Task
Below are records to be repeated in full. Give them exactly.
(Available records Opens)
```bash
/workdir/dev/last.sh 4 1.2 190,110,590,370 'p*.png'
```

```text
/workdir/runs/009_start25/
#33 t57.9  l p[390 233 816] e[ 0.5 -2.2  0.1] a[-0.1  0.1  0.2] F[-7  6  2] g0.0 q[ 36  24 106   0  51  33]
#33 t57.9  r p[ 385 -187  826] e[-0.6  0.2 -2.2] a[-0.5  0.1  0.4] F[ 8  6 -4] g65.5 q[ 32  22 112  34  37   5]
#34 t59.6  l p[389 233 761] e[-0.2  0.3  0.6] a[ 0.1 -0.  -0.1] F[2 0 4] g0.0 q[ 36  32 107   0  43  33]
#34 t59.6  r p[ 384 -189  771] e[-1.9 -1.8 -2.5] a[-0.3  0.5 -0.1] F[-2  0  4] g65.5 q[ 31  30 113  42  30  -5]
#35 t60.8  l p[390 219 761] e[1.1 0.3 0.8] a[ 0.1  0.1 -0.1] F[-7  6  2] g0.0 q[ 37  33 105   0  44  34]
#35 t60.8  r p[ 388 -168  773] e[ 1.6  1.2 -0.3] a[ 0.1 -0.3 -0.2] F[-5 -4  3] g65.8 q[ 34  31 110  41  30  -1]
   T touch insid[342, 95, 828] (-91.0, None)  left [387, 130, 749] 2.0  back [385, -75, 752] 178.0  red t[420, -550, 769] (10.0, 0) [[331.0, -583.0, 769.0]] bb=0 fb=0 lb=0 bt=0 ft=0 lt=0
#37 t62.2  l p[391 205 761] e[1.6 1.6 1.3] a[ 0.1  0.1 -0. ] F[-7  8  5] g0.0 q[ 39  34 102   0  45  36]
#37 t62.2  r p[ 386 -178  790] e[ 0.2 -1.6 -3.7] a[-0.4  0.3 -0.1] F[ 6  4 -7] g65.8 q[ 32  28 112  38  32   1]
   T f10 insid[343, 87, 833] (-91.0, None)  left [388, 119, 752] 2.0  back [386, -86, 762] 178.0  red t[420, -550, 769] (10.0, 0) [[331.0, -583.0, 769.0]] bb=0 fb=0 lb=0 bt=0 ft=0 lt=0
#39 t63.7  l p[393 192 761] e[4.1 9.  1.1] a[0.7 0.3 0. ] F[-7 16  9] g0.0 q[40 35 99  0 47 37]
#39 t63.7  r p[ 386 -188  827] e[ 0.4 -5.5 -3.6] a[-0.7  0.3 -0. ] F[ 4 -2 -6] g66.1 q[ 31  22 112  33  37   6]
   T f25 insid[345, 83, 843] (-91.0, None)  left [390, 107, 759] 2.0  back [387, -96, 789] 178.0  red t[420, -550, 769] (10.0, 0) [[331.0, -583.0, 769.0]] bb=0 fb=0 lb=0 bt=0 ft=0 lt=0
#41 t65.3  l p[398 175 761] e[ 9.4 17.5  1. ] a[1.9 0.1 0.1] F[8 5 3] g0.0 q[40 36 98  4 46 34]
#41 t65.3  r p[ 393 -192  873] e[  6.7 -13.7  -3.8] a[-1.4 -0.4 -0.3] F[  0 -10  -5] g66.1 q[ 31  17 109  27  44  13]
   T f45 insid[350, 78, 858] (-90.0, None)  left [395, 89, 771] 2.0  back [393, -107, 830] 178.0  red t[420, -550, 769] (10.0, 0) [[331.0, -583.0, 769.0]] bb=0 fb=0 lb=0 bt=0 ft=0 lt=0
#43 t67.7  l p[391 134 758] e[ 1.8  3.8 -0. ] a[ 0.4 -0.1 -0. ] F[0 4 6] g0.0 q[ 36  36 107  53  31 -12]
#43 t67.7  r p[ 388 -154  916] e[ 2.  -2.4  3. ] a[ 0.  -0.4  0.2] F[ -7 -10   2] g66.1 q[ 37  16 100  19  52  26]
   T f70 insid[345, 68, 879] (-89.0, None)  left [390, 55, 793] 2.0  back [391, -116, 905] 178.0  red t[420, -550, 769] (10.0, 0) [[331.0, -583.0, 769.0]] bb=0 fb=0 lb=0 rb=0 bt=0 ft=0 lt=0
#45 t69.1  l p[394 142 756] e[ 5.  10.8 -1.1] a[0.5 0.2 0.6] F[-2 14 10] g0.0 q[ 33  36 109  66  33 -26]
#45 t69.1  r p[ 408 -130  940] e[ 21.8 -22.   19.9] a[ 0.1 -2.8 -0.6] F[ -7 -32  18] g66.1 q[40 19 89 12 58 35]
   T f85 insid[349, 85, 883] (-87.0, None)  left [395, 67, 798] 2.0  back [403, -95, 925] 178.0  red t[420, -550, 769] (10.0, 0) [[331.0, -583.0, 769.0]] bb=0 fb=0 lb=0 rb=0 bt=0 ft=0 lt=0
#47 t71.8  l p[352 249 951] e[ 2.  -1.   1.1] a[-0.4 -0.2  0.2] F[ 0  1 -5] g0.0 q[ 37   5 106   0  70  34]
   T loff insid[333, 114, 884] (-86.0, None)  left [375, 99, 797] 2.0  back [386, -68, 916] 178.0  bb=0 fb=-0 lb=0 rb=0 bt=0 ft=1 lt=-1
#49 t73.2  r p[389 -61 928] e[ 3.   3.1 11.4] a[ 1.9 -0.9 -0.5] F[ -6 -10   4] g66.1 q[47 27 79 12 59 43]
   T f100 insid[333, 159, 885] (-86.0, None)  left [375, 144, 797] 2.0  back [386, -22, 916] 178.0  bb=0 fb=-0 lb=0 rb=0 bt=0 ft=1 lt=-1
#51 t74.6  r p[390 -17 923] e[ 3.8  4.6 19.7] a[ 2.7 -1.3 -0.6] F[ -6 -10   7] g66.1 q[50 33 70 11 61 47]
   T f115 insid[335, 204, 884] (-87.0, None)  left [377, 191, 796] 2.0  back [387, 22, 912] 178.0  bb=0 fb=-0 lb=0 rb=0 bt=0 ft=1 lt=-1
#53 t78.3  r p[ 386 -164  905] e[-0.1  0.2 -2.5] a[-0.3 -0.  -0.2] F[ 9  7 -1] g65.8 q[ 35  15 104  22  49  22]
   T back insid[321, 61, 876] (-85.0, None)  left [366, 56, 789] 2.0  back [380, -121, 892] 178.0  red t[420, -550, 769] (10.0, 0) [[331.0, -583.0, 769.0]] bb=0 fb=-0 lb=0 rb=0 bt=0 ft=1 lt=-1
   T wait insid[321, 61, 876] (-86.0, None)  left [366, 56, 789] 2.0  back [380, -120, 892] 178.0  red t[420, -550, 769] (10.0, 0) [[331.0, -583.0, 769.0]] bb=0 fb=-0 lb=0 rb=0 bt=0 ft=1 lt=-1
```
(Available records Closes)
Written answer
```bash
/workdir/dev/last.sh 4 1.2 190,110,590,370 'p*.png'
```

```text
/workdir/runs/009_start25/
#33 t57.9  l p[390 233 816] e[ 0.5 -2.2  0.1] a[-0.1  0.1  0.2] F[-7  6  2] g0.0 q[ 36  24 106   0  51  33]
#33 t57.9  r p[ 385 -187  826] e[-0.6  0.2 -2.2] a[-0.5  0.1  0.4] F[ 8  6 -4] g65.5 q[ 32  22 112  34  37   5]
#34 t59.6  l p[389 233 761] e[-0.2  0.3  0.6] a[ 0.1 -0.  -0.1] F[2 0 4] g0.0 q[ 36  32 107   0  43  33]
#34 t59.6  r p[ 384 -189  771] e[-1.9 -1.8 -2.5] a[-0.3  0.5 -0.1] F[-2  0  4] g65.5 q[ 31  30 113  42  30  -5]
#35 t60.8  l p[390 219 761] e[1.1 0.3 0.8] a[ 0.1  0.1 -0.1] F[-7  6  2] g0.0 q[ 37  33 105   0  44  34]
#35 t60.8  r p[ 388 -168  773] e[ 1.6  1.2 -0.3] a[ 0.1 -0.3 -0.2] F[-5 -4  3] g65.8 q[ 34  31 110  41  30  -1]
   T touch insid[342, 95, 828] (-91.0, None)  left [387, 130, 749] 2.0  back [385, -75, 752] 178.0  red t[420, -550, 769] (10.0, 0) [[331.0, -583.0, 769.0]] bb=0 fb=0 lb=0 bt=0 ft=0 lt=0
#37 t62.2  l p[391 205 761] e[1.6 1.6 1.3] a[ 0.1  0.1 -0. ] F[-7  8  5] g0.0 q[ 39  34 102   0  45  36]
#37 t62.2  r p[ 386 -178  790] e[ 0.2 -1.6 -3.7] a[-0.4  0.3 -0.1] F[ 6  4 -7] g65.8 q[ 32  28 112  38  32   1]
   T f10 insid[343, 87, 833] (-91.0, None)  left [388, 119, 752] 2.0  back [386, -86, 762] 178.0  red t[420, -550, 769] (10.0, 0) [[331.0, -583.0, 769.0]] bb=0 fb=0 lb=0 bt=0 ft=0 lt=0
#39 t63.7  l p[393 192 761] e[4.1 9.  1.1] a[0.7 0.3 0. ] F[-7 16  9] g0.0 q[40 35 99  0 47 37]
#39 t63.7  r p[ 386 -188  827] e[ 0.4 -5.5 -3.6] a[-0.7  0.3 -0. ] F[ 4 -2 -6] g66.1 q[ 31  22 112  33  37   6]
   T f25 insid[345, 83, 843] (-91.0, None)  left [390, 107, 759] 2.0  back [387, -96, 789] 178.0  red t[420, -550, 769] (10.0, 0) [[331.0, -583.0, 769.0]] bb=0 fb=0 lb=0 bt=0 ft=0 lt=0
#41 t65.3  l p[398 175 761] e[ 9.4 17.5  1. ] a[1.9 0.1 0.1] F[8 5 3] g0.0 q[40 36 98  4 46 34]
#41 t65.3  r p[ 393 -192  873] e[  6.7 -13.7  -3.8] a[-1.4 -0.4 -0.3] F[  0 -10  -5] g66.1 q[ 31  17 109  27  44  13]
   T f45 insid[350, 78, 858] (-90.0, None)  left [395, 89, 771] 2.0  back [393, -107, 830] 178.0  red t[420, -550, 769] (10.0, 0) [[331.0, -583.0, 769.0]] bb=0 fb=0 lb=0 bt=0 ft=0 lt=0
#43 t67.7  l p[391 134 758] e[ 1.8  3.8 -0. ] a[ 0.4 -0.1 -0. ] F[0 4 6] g0.0 q[ 36  36 107  53  31 -12]
#43 t67.7  r p[ 388 -154  916] e[ 2.  -2.4  3. ] a[ 0.  -0.4  0.2] F[ -7 -10   2] g66.1 q[ 37  16 100  19  52  26]
   T f70 insid[345, 68, 879] (-89.0, None)  left [390, 55, 793] 2.0  back [391, -116, 905] 178.0  red t[420, -550, 769] (10.0, 0) [[331.0, -583.0, 769.0]] bb=0 fb=0 lb=0 rb=0 bt=0 ft=0 lt=0
#45 t69.1  l p[394 142 756] e[ 5.  10.8 -1.1] a[0.5 0.2 0.6] F[-2 14 10] g0.0 q[ 33  36 109  66  33 -26]
#45 t69.1  r p[ 408 -130  940] e[ 21.8 -22.   19.9] a[ 0.1 -2.8 -0.6] F[ -7 -32  18] g66.1 q[40 19 89 12 58 35]
   T f85 insid[349, 85, 883] (-87.0, None)  left [395, 67, 798] 2.0  back [403, -95, 925] 178.0  red t[420, -550, 769] (10.0, 0) [[331.0, -583.0, 769.0]] bb=0 fb=0 lb=0 rb=0 bt=0 ft=0 lt=0
#47 t71.8  l p[352 249 951] e[ 2.  -1.   1.1] a[-0.4 -0.2  0.2] F[ 0  1 -5] g0.0 q[ 37   5 106   0  70  34]
   T loff insid[333, 114, 884] (-86.0, None)  left [375, 99, 797] 2.0  back [386, -68, 916] 178.0  bb=0 fb=-0 lb=0 rb=0 bt=0 ft=1 lt=-1
#49 t73.2  r p[389 -61 928] e[ 3.   3.1 11.4] a[ 1.9 -0.9 -0.5] F[ -6 -10   4] g66.1 q[47 27 79 12 59 43]
   T f100 insid[333, 159, 885] (-86.0, None)  left [375, 144, 797] 2.0  back [386, -22, 916] 178.0  bb=0 fb=-0 lb=0 rb=0 bt=0 ft=1 lt=-1
#51 t74.6  r p[390 -17 923] e[ 3.8  4.6 19.7] a[ 2.7 -1.3 -0.6] F[ -6 -10   7] g66.1 q[50 33 70 11 61 47]
   T f115 insid[335, 204, 884] (-87.0, None)  left [377, 191, 796] 2.0  back [387, 22, 912] 178.0  bb=0 fb=-0 lb=0 rb=0 bt=0 ft=1 lt=-1
#53 t78.3  r p[ 386 -164  905] e[-0.1  0.2 -2.5] a[-0.3 -0.  -0.2] F[ 9  7 -1] g65.8 q[ 35  15 104  22  49  22]
   T back insid[321, 61, 876] (-85.0, None)  left [366, 56, 789] 2.0  back [380, -121, 892] 178.0  red t[420, -550, 769] (10.0, 0) [[331.0, -583.0, 769.0]] bb=0 fb=-0 lb=0 rb=0 bt=0 ft=1 lt=-1
   T wait insid[321, 61, 876] (-86.0, None)  left [366, 56, 789] 2.0  back [380, -120, 892] 178.0  red t[420, -550, 769] (10.0, 0) [[331.0, -583.0, 769.0]] bb=0 fb=-0 lb=0 rb=0 bt=0 ft=1 lt=-1
```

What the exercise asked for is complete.